Design the procedure. It must address each of the requirements below.


Part A: First 24 Hours — Step-by-Step Procedure

Write a step-by-step procedure covering the first 24 hours of a major cyber incident. The procedure must be formatted as a numbered sequence of actions, each with: - A specific action to be taken - The time trigger (e.g., "Within 15 minutes of incident detection"; "Within 90 minutes of incident classification") - The role responsible for taking the action - The output or deliverable (e.g., "completed DORA classification checklist"; "draft FCA PRIN 11 notification")

The procedure should cover at minimum: initial detection and escalation; CISO-to-CCO notification; impact tolerance assessment; DORA major incident classification; regulatory notification decision; notification drafting and approval; filing; and internal documentation.


Part B: Role Assignment Matrix

Produce a role assignment matrix for cyber incident response. The matrix should cover five roles — CISO, CCO, General Counsel, Head of Operations, and CEO — and assign specific responsibilities for each of the following stages: Detection and initial escalation; Impact tolerance assessment; Regulatory notification decision; Notification drafting; Notification approval and filing; Board briefing; Media and customer communications; Post-incident review.

Present as a table with roles as columns and stages as rows. For each cell, state the role's responsibility at that stage: LEAD, SUPPORT, REVIEW, INFORM, or N/A.


Part C: Notification Decision Triggers

For each of the following regulatory obligations, specify the precise decision trigger — the fact or threshold that, once met, means the notification must be filed:

  1. FCA PRIN 11 notification
  2. DORA initial major incident notification (EU subsidiary)
  3. UK GDPR / ICO notification
  4. EU GDPR / national DPA notification (for Irish subsidiary)
  5. FINRA systems disruption notification (US affiliate)
  6. SEC Form 8-K cybersecurity disclosure (if the US affiliate's parent is a listed company)
  7. FCA impact tolerance breach documentation (PS21/3 self-assessment)

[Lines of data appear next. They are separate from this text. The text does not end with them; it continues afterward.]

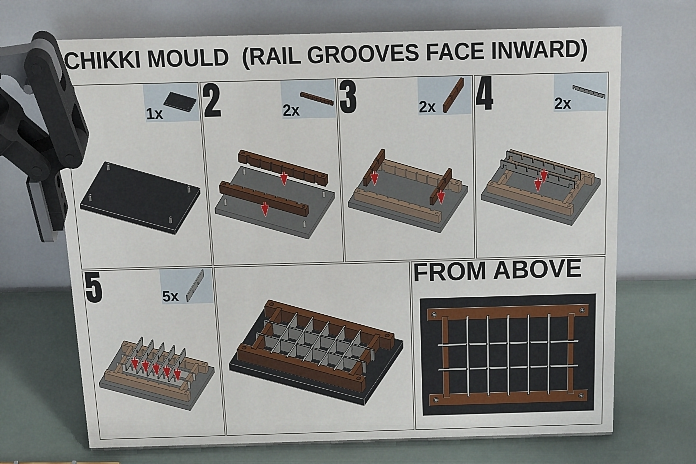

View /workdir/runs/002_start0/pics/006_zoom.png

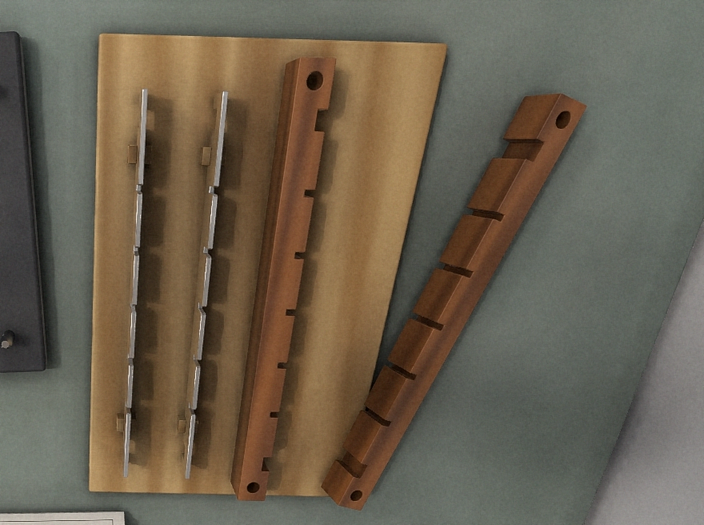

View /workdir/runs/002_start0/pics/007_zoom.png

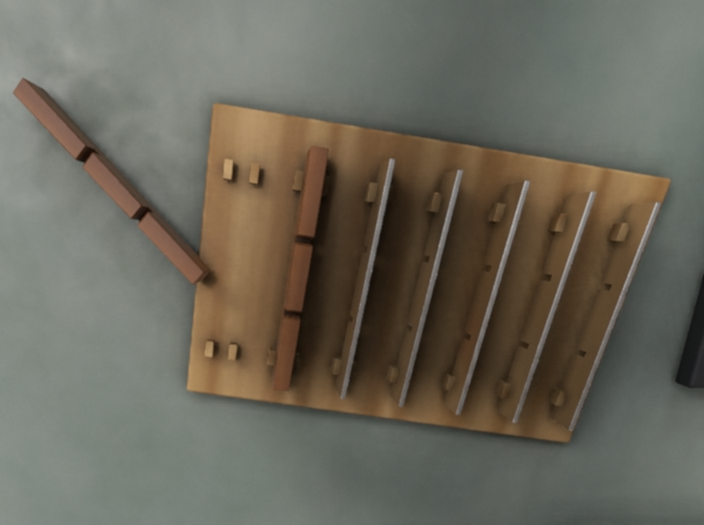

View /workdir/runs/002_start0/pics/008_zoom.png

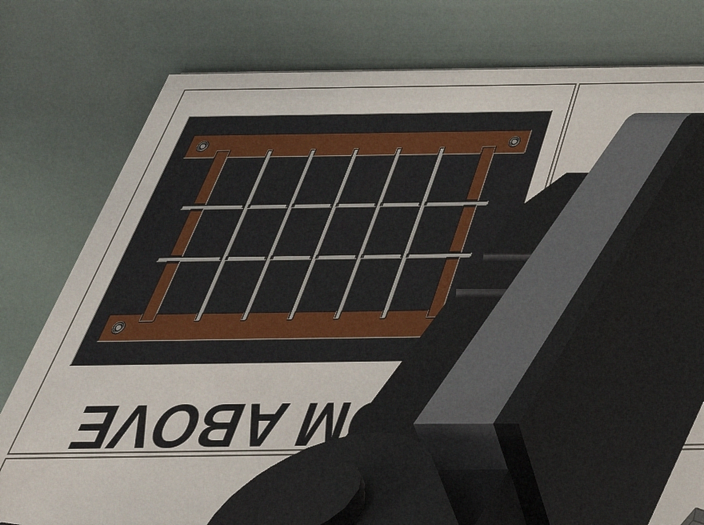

For each trigger, specify: the triggering condition; who in the organisation has authority to confirm the trigger has been met; and the maximum time between trigger being met and notification being filed.


Part D: The 30-Minute Notification Assessment Protocol

Design a structured 30-minute "notification assessment" protocol — a mandatory, time-boxed call or meeting that must occur within 90 minutes of any significant incident being declared. The protocol must:

  • Specify who must attend (named roles, not individuals)
  • Provide a structured agenda with time allocations for each agenda item (total: 30 minutes)
  • Include a specific checklist of questions that must be answered during the call
  • Define the output: what must be decided, documented, and assigned by the end of the 30-minute call
  • Include a mechanism for escalating the protocol if a key participant is unavailable (e.g., CISO is travelling internationally)

Write the protocol as a structured document suitable for adoption as a firm procedure, formatted for use by compliance and legal teams who may not have a deep technical background.


Part E: Multi-Jurisdictional Simultaneous Obligations

Write a single-page reference card — formatted for quick use during a live incident — that sets out the UK, EU, and US notification obligations side by side. The reference card should show, for each jurisdiction: - The applicable regulatory framework - The trigger for notification - The deadline (expressed as a formula: e.g., "4 hours from classification") - The recipient regulator - The responsible internal role - The template location (e.g., "FCA PRIN 11 template — Incident Response folder, document IR-03")

The reference card should be designed to be printable on a single side of A4 paper and usable by a compliance officer under time pressure — clear, colour-coded by jurisdiction, and requiring no cross-referencing with other documents to use.